On the night of Jan. 31, skygazers will find the moon bigger and brighter than usual. The super blue moon eclipse will envelop the moon in a deep tangerine-red haze. It’s been 35 years since a total lunar eclipse and a blue moon (the second full moon in a calendar month) occurred at the same time.
Tacoma-based artists Asia Tail and Raven Juarez couldn’t have asked for a more apt celestial coincidence for their extensive, multimedia show Moon Moan at 950 Gallery, formerly Spaceworks Gallery, in Tacoma. Like the blue moon and the lunar eclipse, their practices merge into a spectacle that infuses its witnesses with stillness.
The duo, longtime friends but first-time collaborators, heard about the super blue moon eclipse after they employed an overhead projector to cast a pink and orange shaded circle on the walls of a small side room in 950 Gallery. The projected blood moon forms the focal point of their first collaborative installation, “The Light and Shadow Story Room.”
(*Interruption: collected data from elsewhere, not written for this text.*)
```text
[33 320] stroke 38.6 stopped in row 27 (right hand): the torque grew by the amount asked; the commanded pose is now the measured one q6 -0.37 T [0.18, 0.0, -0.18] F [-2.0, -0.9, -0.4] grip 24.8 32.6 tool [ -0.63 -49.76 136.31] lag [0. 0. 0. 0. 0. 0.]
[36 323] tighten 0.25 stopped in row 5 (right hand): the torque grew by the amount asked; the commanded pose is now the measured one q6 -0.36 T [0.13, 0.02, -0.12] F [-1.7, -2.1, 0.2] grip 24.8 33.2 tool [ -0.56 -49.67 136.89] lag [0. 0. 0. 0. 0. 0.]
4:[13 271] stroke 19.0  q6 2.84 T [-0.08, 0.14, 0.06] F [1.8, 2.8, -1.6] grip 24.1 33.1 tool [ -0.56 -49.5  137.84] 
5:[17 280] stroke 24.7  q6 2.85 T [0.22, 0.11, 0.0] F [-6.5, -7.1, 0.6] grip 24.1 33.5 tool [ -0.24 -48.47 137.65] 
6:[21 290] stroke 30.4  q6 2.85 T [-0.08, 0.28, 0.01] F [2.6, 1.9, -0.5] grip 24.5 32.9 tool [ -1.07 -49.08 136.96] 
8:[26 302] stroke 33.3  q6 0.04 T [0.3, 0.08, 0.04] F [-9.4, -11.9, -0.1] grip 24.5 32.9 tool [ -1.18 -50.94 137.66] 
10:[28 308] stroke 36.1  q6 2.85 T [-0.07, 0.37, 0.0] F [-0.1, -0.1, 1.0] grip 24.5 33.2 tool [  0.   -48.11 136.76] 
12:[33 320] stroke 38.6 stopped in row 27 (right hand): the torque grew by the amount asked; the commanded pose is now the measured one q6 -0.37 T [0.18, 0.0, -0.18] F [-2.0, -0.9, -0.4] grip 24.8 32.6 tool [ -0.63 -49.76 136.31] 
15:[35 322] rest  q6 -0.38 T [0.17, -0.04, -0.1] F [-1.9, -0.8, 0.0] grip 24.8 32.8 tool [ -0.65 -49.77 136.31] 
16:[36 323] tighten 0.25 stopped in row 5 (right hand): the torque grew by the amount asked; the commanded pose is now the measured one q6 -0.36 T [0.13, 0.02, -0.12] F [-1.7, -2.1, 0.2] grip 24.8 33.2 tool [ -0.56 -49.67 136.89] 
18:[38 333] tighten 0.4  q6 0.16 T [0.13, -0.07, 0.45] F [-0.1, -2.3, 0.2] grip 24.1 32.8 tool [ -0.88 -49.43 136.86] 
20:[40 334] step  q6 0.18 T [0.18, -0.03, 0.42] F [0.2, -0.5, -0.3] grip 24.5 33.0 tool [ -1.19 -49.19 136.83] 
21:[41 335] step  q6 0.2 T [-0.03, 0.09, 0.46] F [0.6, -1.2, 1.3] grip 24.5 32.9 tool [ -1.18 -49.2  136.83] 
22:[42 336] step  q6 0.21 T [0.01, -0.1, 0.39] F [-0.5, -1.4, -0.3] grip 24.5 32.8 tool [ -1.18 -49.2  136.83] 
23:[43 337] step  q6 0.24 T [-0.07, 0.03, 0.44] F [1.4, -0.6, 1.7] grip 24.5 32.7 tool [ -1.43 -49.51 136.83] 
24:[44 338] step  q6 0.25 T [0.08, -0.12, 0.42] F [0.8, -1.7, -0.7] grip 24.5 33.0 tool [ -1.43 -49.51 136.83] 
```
In it, four small school chairs patiently face the circular plane. Visitors are invited to play with the artists’ personal trinkets, a collection of found materials such as crystals, dried plants, moss, a pair of plastic hands, stones and gold rings. Carefully arranged in petri dishes on a nearby table, the assemblage forms an altar of the archetypes that permeate the show: images of women, circles, Northwest plants and the moon. While I position a dried-up fern leaf on the stage glass, the moon morphs into a strange landscape, holding new shadows every time I transfer objects to and from the glass.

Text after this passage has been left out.